Finite logical comparison on positive ratios forces the derived cost to satisfy the RCL family. Researchers closing the logical-to-composition step in Recognition Science cite this to link Aristotelian axioms to the functional equation. The proof is a one-line term application of counted_once_combiner_forces_rcl after extracting the operative and counted-once properties.
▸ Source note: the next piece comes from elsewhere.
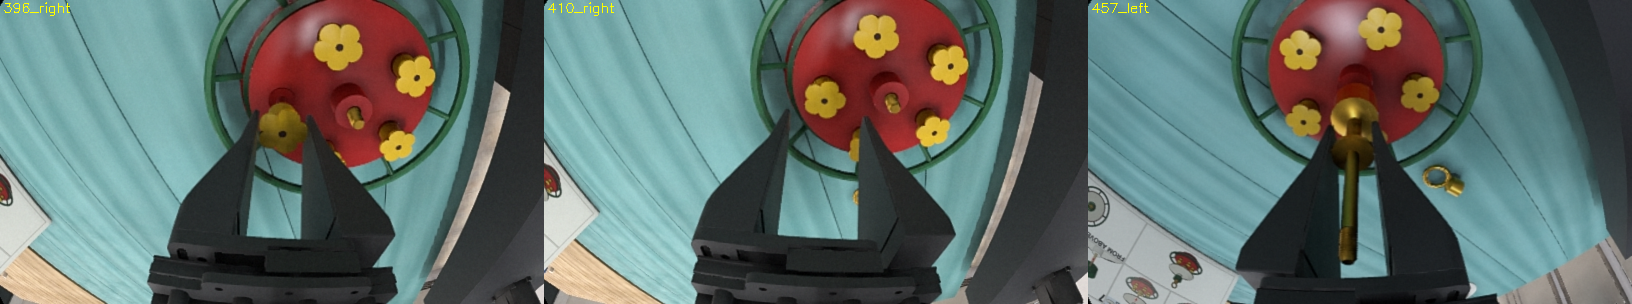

Claim. Let $C : (0,∞) × (0,∞) → ℝ$ be a comparison operator. If $C$ satisfies identity, non-contradiction, excluded middle, scale invariance, nontriviality, and counted-once algebra, then the derived cost $F(r) := C(r,1)$ lies in the RCL family: there exist $P : ℝ → ℝ → ℝ$ and $c ∈ ℝ$ such that $F$ is multiplicatively consistent with $P$ and $P(u,v) = 2u + 2v + c·u·v$ for all $u,v$.

background

ComparisonOperator is an abbrev for maps ℝ → ℝ → ℝ that assign a real cost to comparing two positive quantities. derivedCost extracts the one-variable function by fixing the second argument at the multiplicative identity 1, yielding a cost on positive ratios. RCLFamily asserts existence of a combiner P and constant c making the cost multiplicatively consistent with the specific bilinear form 2u + 2v + c uv.

proof idea

The proof is a one-line term that applies counted_once_combiner_forces_rcl to the operative property obtained from finite_logical_to_operative C h and the counted-once property obtained from finite_logical_has_counted_once C h.

why it matters

This supplies the sharpened implication that finite logical comparison forces the RCL family on the derived cost. It is invoked directly by rcl_is_counted_once_logic_on_positive_ratios and scale_free_counted_once_logic_forces_ratio_rcl. In the framework it completes the passage from the Aristotelian constraints to the Recognition Composition Law that precedes the phi-ladder and eight-tick octave.